I pull the truck up to the drive thru and glance over at Emery, "What sounds good?" I ask her. She bites her lip as she ponders the big menu board behind me like it's the most important decision she's ever made. There are three cars behind us already, but I don't care.
"Can I have some French fries?" she asks.
"You can have anything you want." This makes her smile. I order her a drink and a burger, too, along with some for myself and we finally pull towards the payment window. Another look at Emery reveals an amused grin.
"What's so funny?" I ask.
"This. It's late and we're going through the drive thru to eat bad food. Gabe would never do this. I mean like ever. He hated restaurants with drive up windows and he would never approve of eating fries this late. He would have given me that scowl of disappointment he was so good at." She tries to imitate the face, but she's still smiling as she relays the story. My fingers tighten on the steering wheel. I really hate that guy.
"Well, I don't care what you order or when you order it. And after all of those olives, I think you're gonna need something a little greasy to ease your pain tomorrow."
"Good. Cause I'm really excited about these fries," she announces.
We get the food and I pull into a nearby park. "Moonlit picnic?" I ask.
"Of course!" We used to do this all the time. Grab some food and sit under the night sky and talk for hours. When your kids you don't always want to go home, so you find places to make your own. This was one of ours. Emery scrambles out of the truck with our sodas and I follow her with the bags. She takes a seat at one of the concrete benches and waits as I pull out all of the food and place it on some napkins. The moon is bright tonight and it provides a perfect light.
Emery steals a few fries, impatient. "Man, I forgot how much fun moonlit picnics are. We always had so much fun," she recalls.

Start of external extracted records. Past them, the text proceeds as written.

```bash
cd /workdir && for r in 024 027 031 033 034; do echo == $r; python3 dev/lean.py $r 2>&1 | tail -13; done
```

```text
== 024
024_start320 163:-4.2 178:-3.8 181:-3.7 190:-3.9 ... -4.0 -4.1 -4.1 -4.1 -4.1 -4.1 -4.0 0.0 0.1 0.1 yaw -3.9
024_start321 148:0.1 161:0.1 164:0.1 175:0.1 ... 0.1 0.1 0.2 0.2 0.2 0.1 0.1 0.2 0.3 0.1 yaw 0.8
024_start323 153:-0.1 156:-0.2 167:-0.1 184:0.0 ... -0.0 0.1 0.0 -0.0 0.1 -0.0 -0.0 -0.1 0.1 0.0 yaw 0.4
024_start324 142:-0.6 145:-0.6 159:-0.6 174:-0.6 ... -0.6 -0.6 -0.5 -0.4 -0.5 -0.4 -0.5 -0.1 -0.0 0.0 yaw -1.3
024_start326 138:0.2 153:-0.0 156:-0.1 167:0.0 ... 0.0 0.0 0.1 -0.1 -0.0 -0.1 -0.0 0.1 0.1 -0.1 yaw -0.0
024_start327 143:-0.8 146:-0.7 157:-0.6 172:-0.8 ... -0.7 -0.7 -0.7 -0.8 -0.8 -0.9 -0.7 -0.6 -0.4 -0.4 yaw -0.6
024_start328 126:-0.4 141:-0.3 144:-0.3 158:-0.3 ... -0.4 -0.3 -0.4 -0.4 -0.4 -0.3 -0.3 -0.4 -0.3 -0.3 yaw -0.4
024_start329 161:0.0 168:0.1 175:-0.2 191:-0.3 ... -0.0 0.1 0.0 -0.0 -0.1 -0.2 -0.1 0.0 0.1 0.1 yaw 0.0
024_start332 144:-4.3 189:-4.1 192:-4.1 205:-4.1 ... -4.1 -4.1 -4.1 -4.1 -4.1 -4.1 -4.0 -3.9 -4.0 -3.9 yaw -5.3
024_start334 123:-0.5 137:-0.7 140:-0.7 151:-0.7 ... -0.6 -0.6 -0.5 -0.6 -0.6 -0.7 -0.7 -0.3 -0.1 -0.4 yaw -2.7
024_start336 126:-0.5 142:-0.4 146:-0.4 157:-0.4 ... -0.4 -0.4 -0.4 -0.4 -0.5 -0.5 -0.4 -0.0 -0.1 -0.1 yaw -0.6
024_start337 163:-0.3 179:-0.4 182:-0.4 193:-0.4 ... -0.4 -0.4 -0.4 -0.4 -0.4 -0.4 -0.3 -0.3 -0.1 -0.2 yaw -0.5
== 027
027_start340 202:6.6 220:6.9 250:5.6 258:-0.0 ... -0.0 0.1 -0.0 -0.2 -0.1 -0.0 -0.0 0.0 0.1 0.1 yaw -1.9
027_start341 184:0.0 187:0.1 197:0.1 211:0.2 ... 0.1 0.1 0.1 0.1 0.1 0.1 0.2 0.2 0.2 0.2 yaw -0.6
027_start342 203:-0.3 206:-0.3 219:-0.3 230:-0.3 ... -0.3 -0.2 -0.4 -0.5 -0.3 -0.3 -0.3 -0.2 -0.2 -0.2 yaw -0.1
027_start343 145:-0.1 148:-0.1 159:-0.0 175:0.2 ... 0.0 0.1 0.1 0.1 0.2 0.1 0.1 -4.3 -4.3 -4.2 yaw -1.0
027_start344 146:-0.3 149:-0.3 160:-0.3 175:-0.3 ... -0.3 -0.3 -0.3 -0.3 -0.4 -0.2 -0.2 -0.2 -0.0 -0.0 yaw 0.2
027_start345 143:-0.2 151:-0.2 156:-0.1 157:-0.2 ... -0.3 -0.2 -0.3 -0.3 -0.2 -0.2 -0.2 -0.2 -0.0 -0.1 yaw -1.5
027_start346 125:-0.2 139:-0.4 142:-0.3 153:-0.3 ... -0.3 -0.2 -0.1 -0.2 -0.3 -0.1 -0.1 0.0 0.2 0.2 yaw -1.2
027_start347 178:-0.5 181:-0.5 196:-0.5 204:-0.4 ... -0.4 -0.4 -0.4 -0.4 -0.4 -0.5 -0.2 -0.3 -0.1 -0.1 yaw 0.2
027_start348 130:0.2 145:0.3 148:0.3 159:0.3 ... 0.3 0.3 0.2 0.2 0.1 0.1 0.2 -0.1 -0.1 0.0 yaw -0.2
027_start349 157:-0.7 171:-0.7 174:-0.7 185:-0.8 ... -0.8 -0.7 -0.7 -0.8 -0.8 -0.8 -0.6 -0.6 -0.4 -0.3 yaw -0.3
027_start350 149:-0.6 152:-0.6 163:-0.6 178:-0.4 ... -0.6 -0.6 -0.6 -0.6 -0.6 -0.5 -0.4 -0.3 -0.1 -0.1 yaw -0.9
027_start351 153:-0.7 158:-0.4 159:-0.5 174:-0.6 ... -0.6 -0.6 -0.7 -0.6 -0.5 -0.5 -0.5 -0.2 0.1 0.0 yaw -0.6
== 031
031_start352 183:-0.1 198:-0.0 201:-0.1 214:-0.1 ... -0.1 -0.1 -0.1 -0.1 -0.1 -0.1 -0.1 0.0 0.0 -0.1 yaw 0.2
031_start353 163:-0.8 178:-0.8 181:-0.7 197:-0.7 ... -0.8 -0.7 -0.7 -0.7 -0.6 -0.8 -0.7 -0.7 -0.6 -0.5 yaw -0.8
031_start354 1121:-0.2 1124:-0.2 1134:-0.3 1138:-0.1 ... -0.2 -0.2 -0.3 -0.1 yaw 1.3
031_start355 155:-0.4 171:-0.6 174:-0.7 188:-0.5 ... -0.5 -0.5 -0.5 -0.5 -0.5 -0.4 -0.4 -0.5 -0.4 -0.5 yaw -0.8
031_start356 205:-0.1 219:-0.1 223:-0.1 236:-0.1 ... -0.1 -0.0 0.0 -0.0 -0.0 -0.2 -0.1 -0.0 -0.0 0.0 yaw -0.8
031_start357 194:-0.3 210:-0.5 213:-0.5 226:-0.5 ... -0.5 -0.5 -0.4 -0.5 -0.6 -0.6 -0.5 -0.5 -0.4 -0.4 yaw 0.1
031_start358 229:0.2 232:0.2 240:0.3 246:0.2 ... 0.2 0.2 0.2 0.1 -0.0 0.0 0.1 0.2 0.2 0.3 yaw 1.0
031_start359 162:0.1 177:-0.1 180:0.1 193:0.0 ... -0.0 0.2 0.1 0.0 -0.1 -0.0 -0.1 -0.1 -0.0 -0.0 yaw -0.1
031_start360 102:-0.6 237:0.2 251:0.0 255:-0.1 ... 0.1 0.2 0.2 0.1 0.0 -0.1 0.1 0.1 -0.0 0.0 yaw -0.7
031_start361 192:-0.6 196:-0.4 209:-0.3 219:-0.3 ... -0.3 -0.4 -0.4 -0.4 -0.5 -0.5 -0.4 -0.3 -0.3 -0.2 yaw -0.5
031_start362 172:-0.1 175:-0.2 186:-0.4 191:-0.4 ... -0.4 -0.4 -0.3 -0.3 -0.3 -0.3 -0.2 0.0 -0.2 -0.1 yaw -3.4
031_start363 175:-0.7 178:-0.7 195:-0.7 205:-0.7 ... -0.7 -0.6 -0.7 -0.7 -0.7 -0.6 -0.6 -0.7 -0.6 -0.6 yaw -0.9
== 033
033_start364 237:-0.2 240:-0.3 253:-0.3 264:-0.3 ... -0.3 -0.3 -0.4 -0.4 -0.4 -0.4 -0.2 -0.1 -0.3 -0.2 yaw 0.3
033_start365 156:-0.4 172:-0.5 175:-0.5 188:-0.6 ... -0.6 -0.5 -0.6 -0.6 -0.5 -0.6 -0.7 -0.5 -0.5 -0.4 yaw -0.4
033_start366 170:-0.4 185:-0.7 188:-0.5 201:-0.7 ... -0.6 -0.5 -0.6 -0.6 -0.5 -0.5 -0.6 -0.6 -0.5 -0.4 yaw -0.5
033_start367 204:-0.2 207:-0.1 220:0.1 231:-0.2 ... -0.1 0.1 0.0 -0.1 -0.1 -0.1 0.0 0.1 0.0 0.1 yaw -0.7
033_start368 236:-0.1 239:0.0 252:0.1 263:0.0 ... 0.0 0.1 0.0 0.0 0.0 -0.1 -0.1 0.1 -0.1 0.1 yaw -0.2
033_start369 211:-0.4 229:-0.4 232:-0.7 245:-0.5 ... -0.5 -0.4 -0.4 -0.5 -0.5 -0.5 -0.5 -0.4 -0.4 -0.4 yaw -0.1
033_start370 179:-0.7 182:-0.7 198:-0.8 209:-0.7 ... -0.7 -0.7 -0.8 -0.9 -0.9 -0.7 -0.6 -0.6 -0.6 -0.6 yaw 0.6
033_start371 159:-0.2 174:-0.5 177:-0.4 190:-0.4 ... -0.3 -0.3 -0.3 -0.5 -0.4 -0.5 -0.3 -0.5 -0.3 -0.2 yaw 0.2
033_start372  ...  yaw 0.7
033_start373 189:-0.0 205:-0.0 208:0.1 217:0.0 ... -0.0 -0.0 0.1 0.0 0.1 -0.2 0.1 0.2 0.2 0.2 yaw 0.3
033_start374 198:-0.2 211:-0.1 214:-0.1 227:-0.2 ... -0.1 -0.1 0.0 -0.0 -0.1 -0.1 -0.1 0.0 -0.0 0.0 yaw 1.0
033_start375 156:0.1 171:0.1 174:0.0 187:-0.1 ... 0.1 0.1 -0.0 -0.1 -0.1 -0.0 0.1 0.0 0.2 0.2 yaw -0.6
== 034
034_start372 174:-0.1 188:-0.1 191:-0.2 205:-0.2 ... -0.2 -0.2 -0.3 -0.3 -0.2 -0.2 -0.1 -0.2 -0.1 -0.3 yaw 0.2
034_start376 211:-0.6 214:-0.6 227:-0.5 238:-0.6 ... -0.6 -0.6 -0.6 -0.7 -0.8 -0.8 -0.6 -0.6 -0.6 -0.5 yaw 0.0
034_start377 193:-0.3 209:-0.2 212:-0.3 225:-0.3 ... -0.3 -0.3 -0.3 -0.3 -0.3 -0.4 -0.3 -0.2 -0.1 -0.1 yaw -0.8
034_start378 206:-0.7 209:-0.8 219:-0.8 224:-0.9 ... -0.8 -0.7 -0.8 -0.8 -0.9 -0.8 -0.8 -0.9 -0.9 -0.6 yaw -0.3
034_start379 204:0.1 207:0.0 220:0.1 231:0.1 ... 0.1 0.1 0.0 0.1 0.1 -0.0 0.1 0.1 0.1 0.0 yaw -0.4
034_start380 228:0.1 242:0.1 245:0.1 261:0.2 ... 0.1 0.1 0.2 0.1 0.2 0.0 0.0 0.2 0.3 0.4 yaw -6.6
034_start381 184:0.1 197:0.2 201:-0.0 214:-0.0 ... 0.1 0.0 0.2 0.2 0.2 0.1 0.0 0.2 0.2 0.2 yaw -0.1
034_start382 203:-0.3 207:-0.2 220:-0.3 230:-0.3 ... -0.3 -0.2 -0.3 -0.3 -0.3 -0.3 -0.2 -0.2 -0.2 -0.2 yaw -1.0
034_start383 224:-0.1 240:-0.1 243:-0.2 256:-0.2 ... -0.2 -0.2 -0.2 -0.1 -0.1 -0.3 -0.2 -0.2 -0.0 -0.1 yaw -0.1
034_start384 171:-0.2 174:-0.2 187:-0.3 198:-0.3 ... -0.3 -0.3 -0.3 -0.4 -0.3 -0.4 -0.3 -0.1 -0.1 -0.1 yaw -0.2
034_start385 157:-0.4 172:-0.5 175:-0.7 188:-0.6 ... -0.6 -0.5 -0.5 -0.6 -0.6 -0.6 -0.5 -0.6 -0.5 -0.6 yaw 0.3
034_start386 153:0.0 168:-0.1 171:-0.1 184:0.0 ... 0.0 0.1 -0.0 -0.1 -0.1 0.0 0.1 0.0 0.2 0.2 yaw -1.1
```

"They're the best," I agree.
"I wonder if our names are still here," she ponders, leaving her food to lean over and peer beneath the table top. "Oh my gosh! They are. Look -- Cole loves Emery." She looks up at me and smiles. "It's still there." She settles back on her bench across from me with a satisfied grin.
"Eat your fries," I smile. God, I love seeing her this way. She's so free. Free of worry and doubt. She's enjoying every moment and she's so much like the girl I used to know that I'm afraid to rock the boat and break the spell.
Her silly grin remains as she nibbles on a French fry. Her eyes take in the dark park and her legs swing beneath her. "When we're done here can we go swing?"
"Of course. We can do whatever you want," I say. I'll do anything she asks if it means she'll keep smiling like that.
I let her talk as she eats. She's telling me all about the stories she heard back at The Lodge. I think this might be the most she's talked in one sitting since she's been back. Those margaritas are pretty powerful.
As promised when she's done eating we walk to the swings and each take a seat. They creak from the lack of use. Kids today are more video game than they are city park. It's kind of sad really. If I'm ever lucky enough to have a family I'm going to bring them to the park all the time. One glance at Emery and the child in my fantasy looks just like her. Every family I've ever dared to imagine has had her in it. Even when she was far away with someone else's name. My heart has always clung to her. It never stopped believing she'd come back.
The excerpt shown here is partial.